Gail Burns, mother of murder victim Jye, outside court today. Source: The Courier-Mail

SHANE Michael Oulds, 40, shot his mate five times at close range and left him on a Sunshine Coast hinterland road to die alone.

But the convicted murderer with bikie links unexpectedly stood in the prisoner's dock at Brisbane's Supreme Court as he was being sentenced yesterday and claimed he wasn't the trigger-man behind the execution-style killing of Jye Raymond Burns, 24.

Instead, Oulds told the court, he'd ''failed as a mate''.

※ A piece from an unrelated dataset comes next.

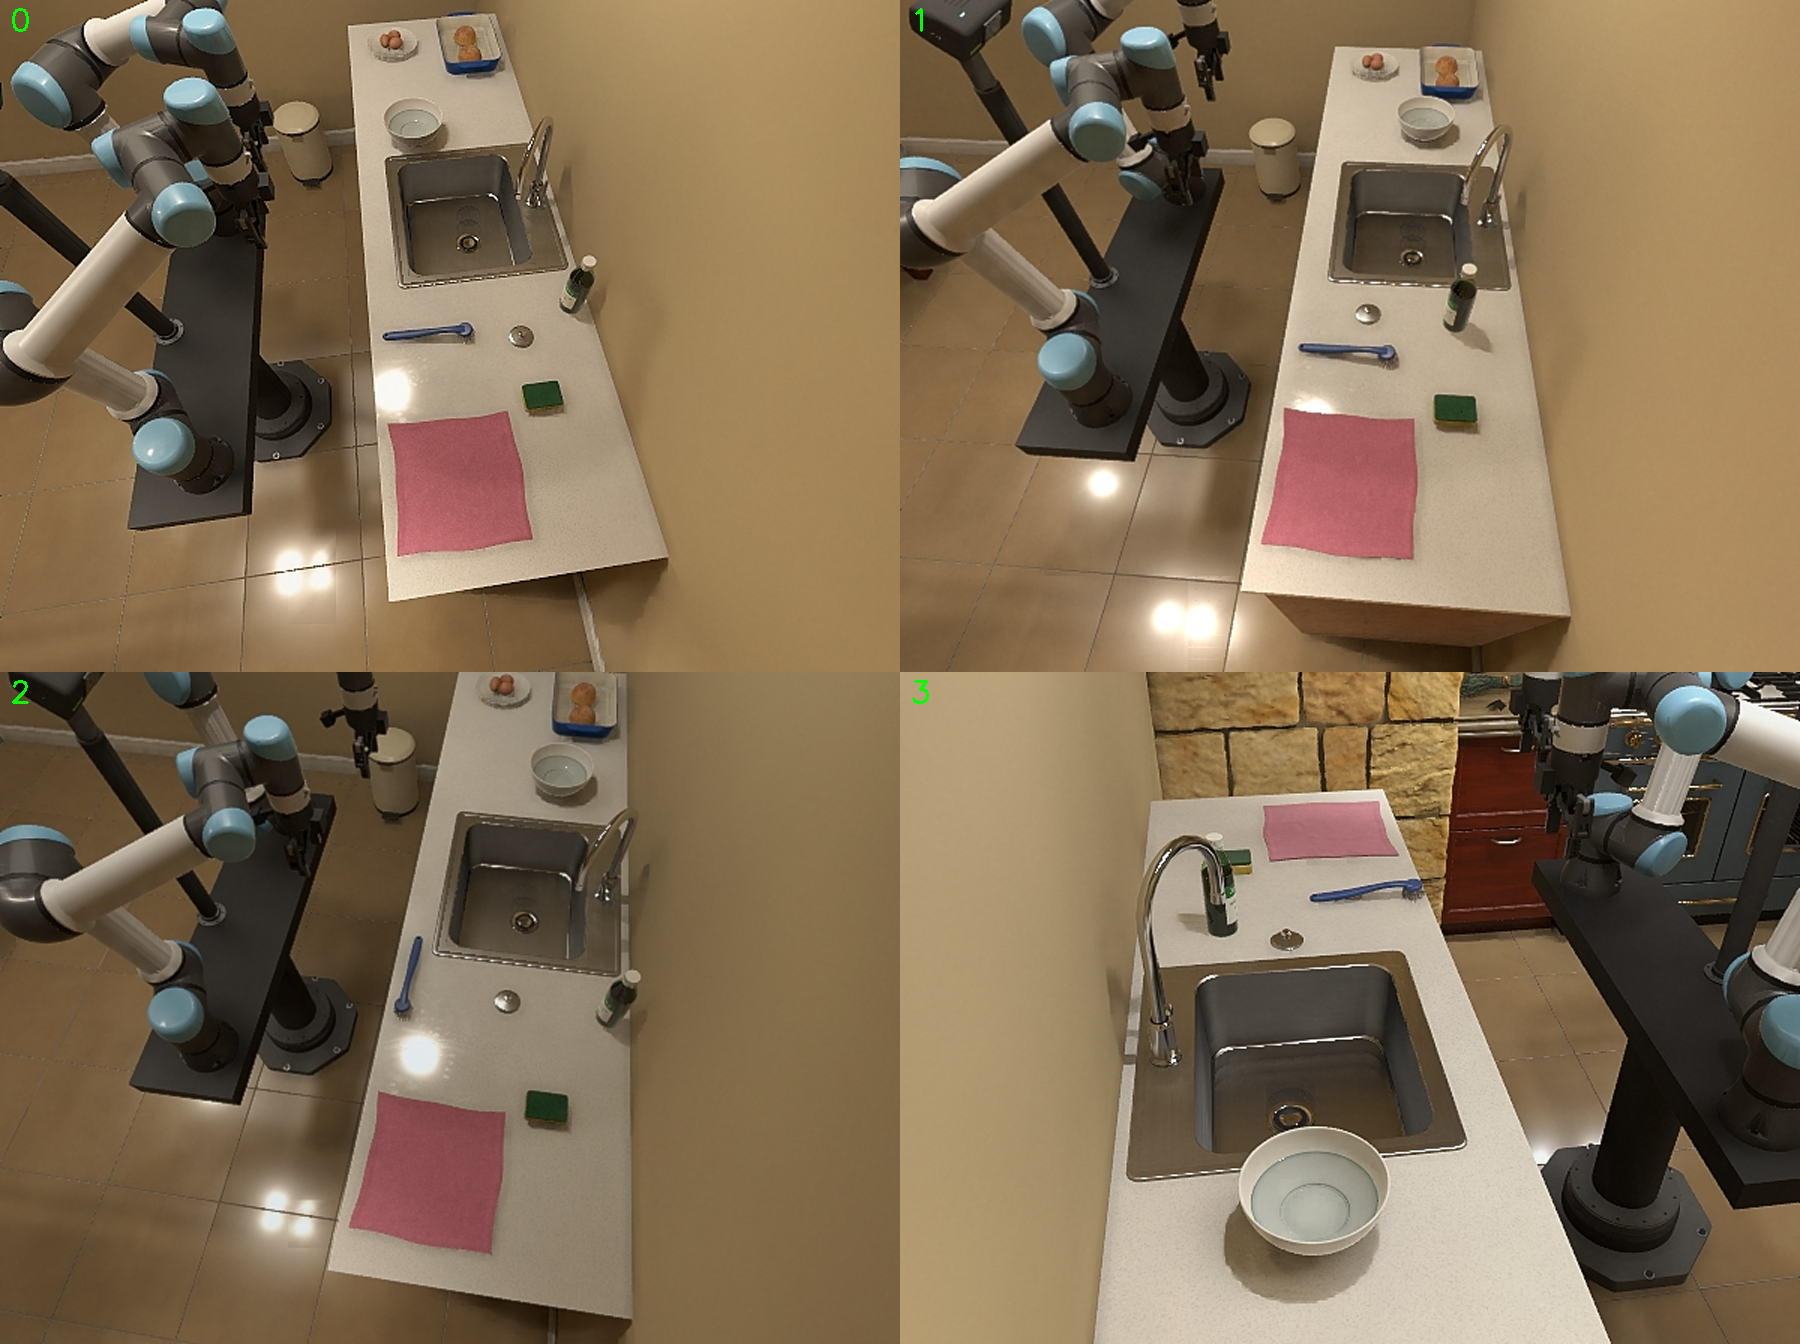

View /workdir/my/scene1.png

''I want to say to Jye's family, I still cry sometimes and I failed as a mate because I left him out there to die and I have to live with that until the day I die,'' he said.

''If it was me that got shot, Jye wouldn't have left me out there and I'm sorry.''

The Rebels Outlaw Motorcycle Club member was jailed for life after a jury took just four hours to find him guilty of the killing on Tuesday night.

 

Lawyer Peter Shields said the decision would be appealed.

Mr Burns' mother, Dalby woman Gail Burns, broke down outside court.

''We're just relieved it's over,'' she said, flanked by family and supporters.

Her son's body was found by a passing motorist on the side of the Old Caloundra Rd, near Landsborough, riddled with bullets through the face, chest and neck from a .32 calibre revolver about 10pm on July 8, 2010.

The night he was gunned down, Mr Burns had been on a pub crawl with Oulds and another man, Shane Moroney, drinking at watering holes between Maroochydore and Mooloolaba.

Police initially pursued Mr Moroney over the cold-blooded killing but he identified Oulds as the shooter, indemnifying himself against prosecution by promising to take to the witness stand at a future trial.

Mr Moroney testified that Oulds was the true criminal mastermind, who confided in him that the murdered man needed to ''taught a lesson''.

Mr Moroney said he was instructed to drive down a dirt road and ''turn the music up'' when Oulds and Mr Burns left the car under the guise of needing to urinate.

He gave a vivid description of hearing gunshots and watching Mr Burns slump to his knees on the roadside, claiming he'd been too frightened to flee.

CCTV footage showed Oulds partied at a Sunshine Coast club until about 1.30am while Mr Maroney went straight home, throwing iPhones and a handgun into a nearby river, after the shooting.

Oulds dumped clothing he'd been wearing in a bin at the rear of a Sunshine Coast brothel.

Prosecutor Ben Power said Oulds, a cocaine dealer with a passion for kickboxing and cage fighting, could have killed Mr Burns over something as simple as misusing his nickname ''little Capper''.

Barrister Tony Kimmins, for Oulds, argued Moroney was wrong to paint himself as a ''choir boy'' while testifying against the accused, adding he was a heavy cocaine user who ''lived and breathed'' the Sunshine Coast drug scene.

"Was he Bambi or was he a lot tougher than that?" he challenged.

Justice David Boddice sentenced Oulds to life imprisonment for murder and two-years jail for possessing 128 heart-shaped MDMA tablets at Ormeau, south of Brisbane, in 2008.